Shares of tech giant Apple (AAPL) are trading marginally down today. Maxim analyst Nehal Chokshi has downgraded Apple stock, according to a report from The Fly. Chokshi has downgraded Apple from a “hold” to a “sell” with a price target of $190.
According to the analyst, survey data indicates that Apple’s iPhone sales in the second quarter of fiscal 2020 (which ends in March) will be 14% below the consensus estimate. He also expects iPhone sales to be 6% below the estimate for fiscal 2020. Further, lower-than-expected iPhone sales will also drive Apple’s operating profit lower, according to Maxim.
Apple stock is currently trading at $264.45.

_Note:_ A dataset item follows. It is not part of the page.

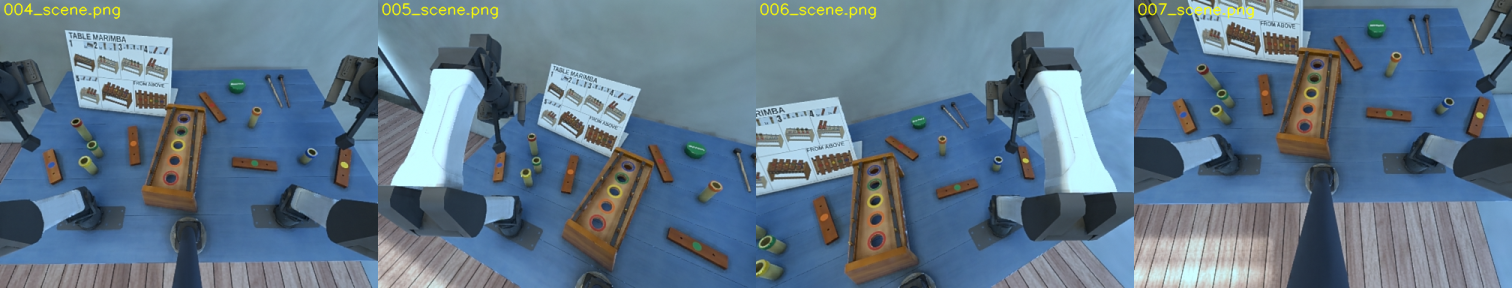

Apple stock has crushed market returns
AAPL fell over 30% in the fourth quarter of 2018 due to concerns over slowing iPhone sales and the trade war between China and the US. However, the stock has made a stellar comeback in 2019 and has risen a staggering 67% YTD (year-to-date). It’s been the top-performing stock in the Dow Jones Industrial Average. The index is up 19% YTD, while the S&P 500 ETF is up 23.2% YTD.
Apple stock has, in fact, gained over 50% since June. While the trade war has somewhat deescalated, investors are extremely optimistic about Apple’s new line-up of iPhones. The company launched three new iPhones in September, and these devices will likely push sales to record levels in the holiday quarter.
Apple’s initial supply chain data has been more than encouraging. CEO Tim Cook expects sales of $85.5 billion–$89.5 billion in the first quarter of fiscal 2020. In comparison, analysts expect sales of $87.96 billion in the quarter. These bullish forecasts coupled with investor optimism have led Apple stock to reclaim its trillion-dollar valuation. The company is valued at $1.19 trillion in terms of market cap.
One can imagine why Maxim is concerned about Apple’s valuation. If iPhone sales fall significantly after the first quarter of fiscal 2020, AAPL will likely correct accordingly. The iPhone accounted for 52% of sales in the fourth quarter of fiscal 2019, and it remains the company’s key revenue driver.
However, several reports state that Apple will be launching a low-cost iPhone in early 2020 to gain traction in emerging markets. The iPhone SE 2 is expected to cost $399 and could sell between 20 million and 30 million units next year.
AAPL sales are set to pick up
In addition to its launch of a low-cost iPhone, Apple didn’t raise the prices of its iPhone 11 line-up. Further, the company might very well launch three new 5G-enabled smartphones next year, which will give it an opportunity to have two blockbuster years of iPhone sales.
Though the iPhone remains Apple’s flagship product, the company is looking to diversify its revenue base. In the last month, it’s launched two new subscription services: Apple Arcade and Apple TV+.
The first is a digital gaming subscription service, while the second is in direct competition with streaming companies such as Netflix, Amazon Prime, and Disney+. Though its subscription estimates aren’t out yet, we’ve seen that Apple TV+ has already attracted millions of users. The service will be free for 12 months for users who purchase an iPad, iPhone, or MacBook.
The gaming and online streaming markets are high-growth areas, and though Apple faces competition from established players, it has plenty of room to grow. Disney’s subscription service, which launched on November 12, has already garnered 10 million subscribers, according to CNBC.
AAPL’s Services segment remains its fastest-growing business and a key driver of its stock performance. Its Services sales rose 18% to $12.51 billion in the September quarter and accounted for 19.5% of total sales. In 2019, its Services sales touched a record of $46 billion, the size of a Fortune 70 company.
What’s next for Apple and investors?
After a sales decline of 1.9% in fiscal 2019, analysts expect Apple’s sales to rise 5.7% to $274 billion in 2020 and 7.8% to $296.51 billion in 2021. Analysts expect the company’s earnings to rise at an annual rate of 9.9% in the next five years—higher than its annual EPS growth of 8.4% in the last five.
The company continues to fire on all cylinders, including in the Wearables and Apple Music verticals. It could sell 100 million AirPods in 2020. It continues to lead the smartwatch space and has managed to double its Apple Pay transactions as well.
There’s a good chance that these businesses will be able to offset a decline in Apple’s hardware products. Is it just a matter of time before Apple stock touches its $300 price target, or will lower iPhone sales result in a sell-off?